Scouts Guide to the Zombie Apocalypse

Direction
Cinematography
Acting
Screenplay
Score
2.8

Scouts Guide to the Zombie Apocalypse feels like a pick’n’mix of post-apocalyptic movie tropes, with some sexual pandering and surprisingly touching moments thrown in just to confuse things. It starts out fairly conventional but in a pleasant, confident sort of way. The hero and his foil are well cast and likeable, and the friendship between the central trio of scouts is mildly stirring. The slapstick trailer belies how much heart this movie actually strives and, in the first act anyway, succeeds.”

There’s very little consistency in the type of zombie we’re dealing with here. Some of them are your classic, shambling Romero numbskulls, others are of the 28 Days Later breakneck speed variety, and still others seem to retain a small bit of their personality and complete tasks ranging in complexity from opening a door to dancing on a stripper pole. It allows for some funny sight gags when a zombie is unexpectedly able to do something unusual for a zombie, but mostly it dilutes the drama to where you’re never really sure what the stakes are.

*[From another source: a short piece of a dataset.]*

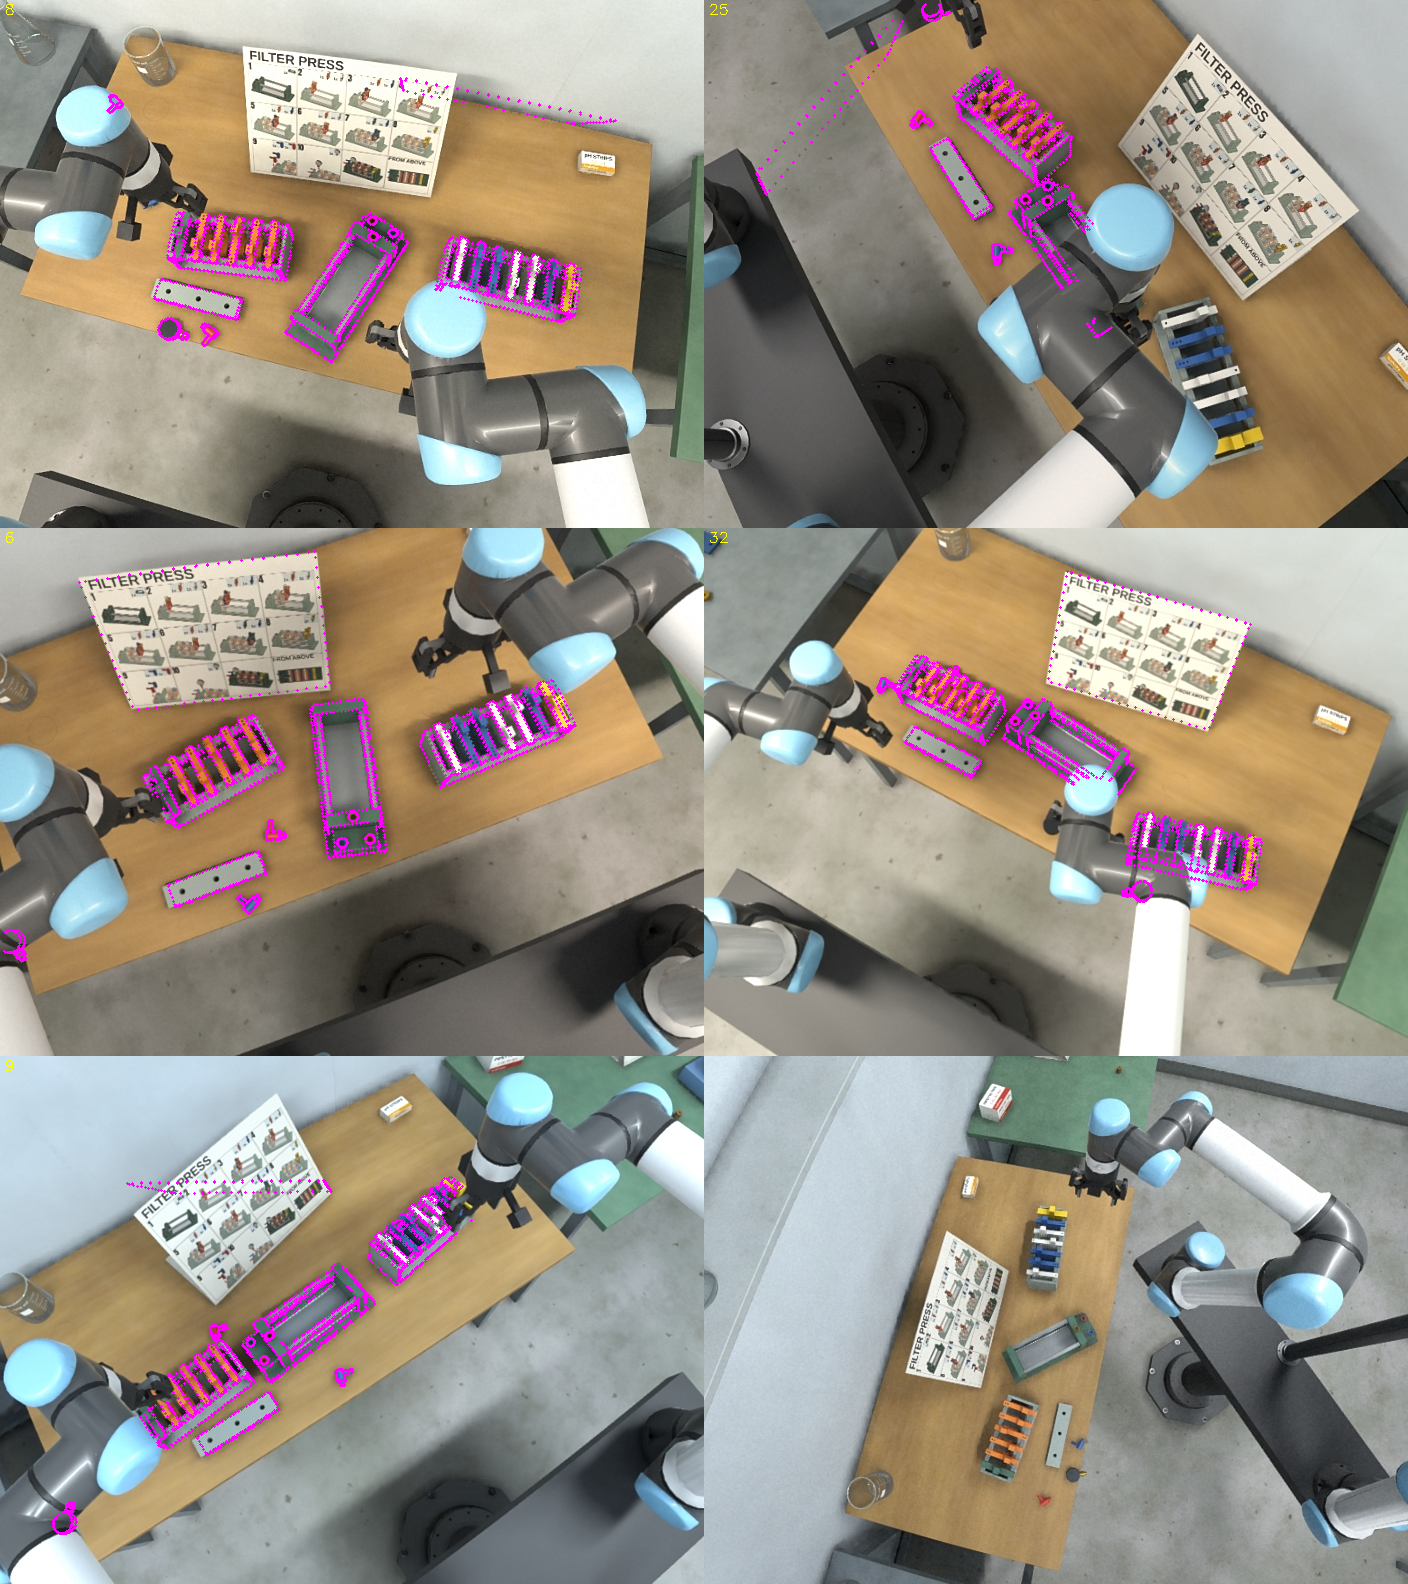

Behind the gross out gags and the juvenile humour though, there’s an almost-touching story here about three friends growing apart as the world collapses around them. But the movie seems hell-bent on avoiding any actual pathos in favour of cheap one-liners and squeezing every last ounce of wit it can out of the zombie gimmick. But Zombieland this is not. There’s just too little to latch onto here. It feels less like a story and more like a grab-bag of set pieces and comedy bits – so much so that when it does delve momentarily into some real storytelling it feels jarring and out of place.

David Koechner is great as a Dolly Parton obsessed scout leader while Logan Millar and Joey Morgan do a good job as the funny man and the butt of the joke, respectively. They give the hero, Tye Sheridan, something more tangible than the potential affection of that girl to fight for. Halston Sage punches her card once again as that girl, with another role that’s less about acting and more about being born genetically flawless. Sarah Dumont pours every ounce of ability she has into a role that feels like it was begrudgingly inserted after a focus group complained about the lack of female characters. But her cocktail waitress turned shotgun enthusiast Denise is so thinly drawn that most of her lines are just transparent exposition.

After a muddy mid-section full of hit-and-miss comedy, Scouts Guide… just about finds its feet again towards the end, when most of the madcap Magyver action from the trailer plays out. But by that time you’re not likely going to care what happens to the characters and will be in it just for the R-rated gore and carnage. Though the kernel of a good story about three friends crouches safely at this film’s core, it’s surrounded by a swirling vortex of whatever the filmmakers could rip off from better zombie movie predecessors.  It just seems a waste that a studio chose to go with focus group storytelling over making its own mark on an already well-worn genre.